Baby Steps
Geoffrey is so close to independently walking.
He took his first steps more than a month ago, during one of his occupational therapy sessions. He moved towards me, arms outstretched, before he realized with a start that he was catapulting through empty space. He sat down on his tush and started bawling.
“He’ll be walking the next time I come,” Aubrey, his therapist said confidently, but he wasn’t. Over the last several weeks, he’s taken two to three steps at a time, tentative, before losing confidence and sinking down to the ground or falling into my arms. He cruises everywhere, moving from room to room simply by bracing himself against the wall for balance, or insists on walking with me, holding onto merely the tip of my finger.

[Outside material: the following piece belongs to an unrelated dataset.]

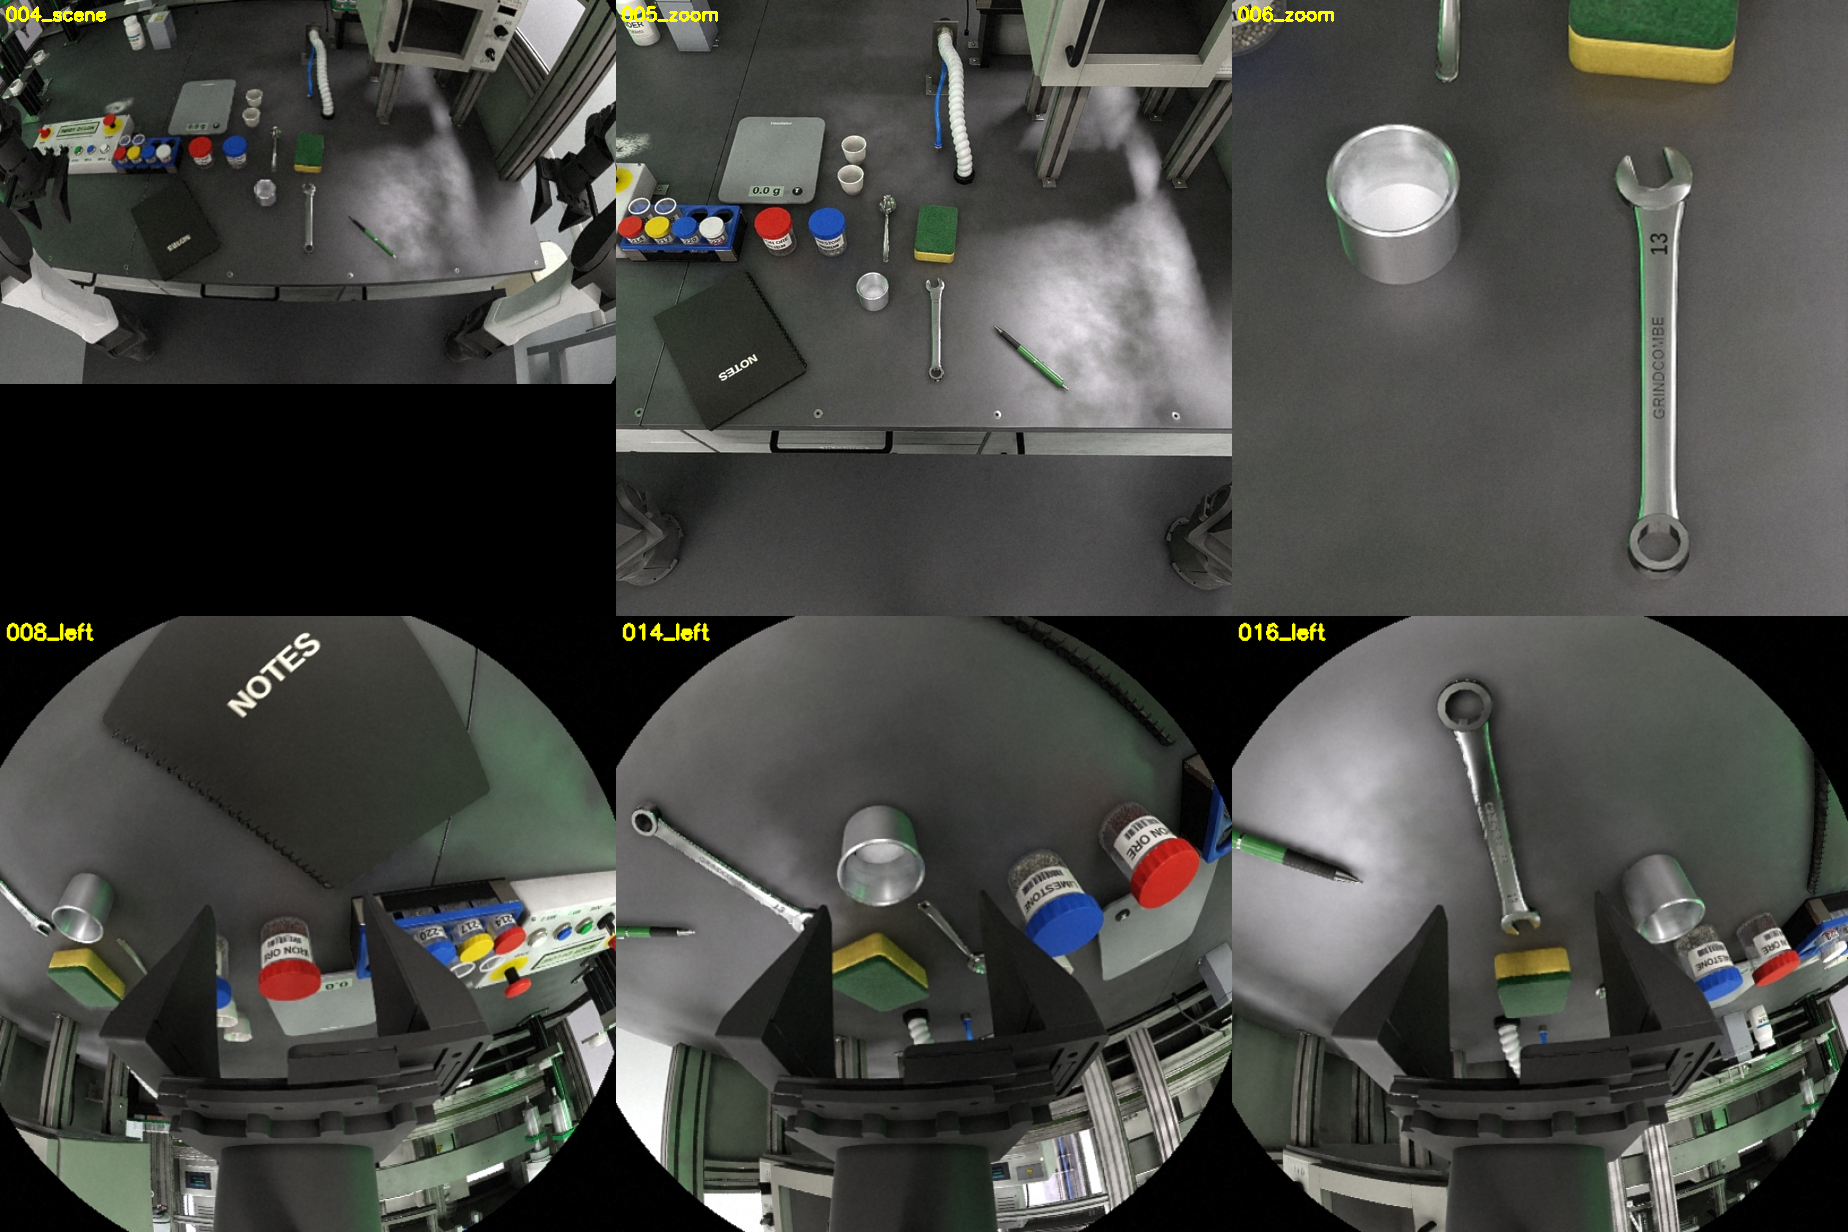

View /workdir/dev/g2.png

But while I impatiently waited for both Jo Jo and Teddy to take their first steps, and to walk alone, with Geoffrey, I find I’m in no hurry. Part of it is I know he’ll most likely walk earlier than them anyway—Jo Jo didn’t take her first steps until she was 20 months, and even then didn’t really walk by herself until she was at least two years old, while Teddy wasn’t walking until he was fifteen months. But part of me isn’t ready to acknowledge what walking by himself will mean—that he’s truly no longer a baby but a full-fledged toddler who is slowly but surely toddling down a path that will take him further and further away from me.
He needs me so much now. Full-fledged separation anxiety has hit, and when I put him down for a minute he’s inconsolable. God forbid I should even leave the room—within minutes I hear him, tottering after me wailing for mama. He’s happiest nuzzled up against me, his head against my chest as he blissfully sucks on his fingers.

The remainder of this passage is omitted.